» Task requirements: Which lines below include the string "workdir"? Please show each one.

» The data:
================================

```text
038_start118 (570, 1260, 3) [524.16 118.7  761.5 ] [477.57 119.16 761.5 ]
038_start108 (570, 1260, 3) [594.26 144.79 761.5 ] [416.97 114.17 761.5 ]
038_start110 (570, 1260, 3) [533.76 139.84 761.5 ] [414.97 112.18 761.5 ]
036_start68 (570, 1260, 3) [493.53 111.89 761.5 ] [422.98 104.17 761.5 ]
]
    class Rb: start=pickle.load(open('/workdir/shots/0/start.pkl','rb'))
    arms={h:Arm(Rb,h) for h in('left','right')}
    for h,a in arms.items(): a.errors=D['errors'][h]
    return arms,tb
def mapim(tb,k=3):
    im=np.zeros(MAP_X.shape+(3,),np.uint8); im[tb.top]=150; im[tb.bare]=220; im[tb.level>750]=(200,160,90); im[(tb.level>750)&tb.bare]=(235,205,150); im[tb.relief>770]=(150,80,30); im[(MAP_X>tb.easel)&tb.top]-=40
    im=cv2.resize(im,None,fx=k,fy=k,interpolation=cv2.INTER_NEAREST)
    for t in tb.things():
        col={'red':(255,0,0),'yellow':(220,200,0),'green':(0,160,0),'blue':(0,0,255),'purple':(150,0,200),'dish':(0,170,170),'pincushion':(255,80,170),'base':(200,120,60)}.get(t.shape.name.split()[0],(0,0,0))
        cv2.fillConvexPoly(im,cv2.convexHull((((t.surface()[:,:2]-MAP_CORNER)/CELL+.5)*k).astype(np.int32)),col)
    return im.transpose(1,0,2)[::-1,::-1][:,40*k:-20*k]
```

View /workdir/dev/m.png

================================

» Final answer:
    class Rb: start=pickle.load(open('/workdir/shots/0/start.pkl','rb'))
View /workdir/dev/m.png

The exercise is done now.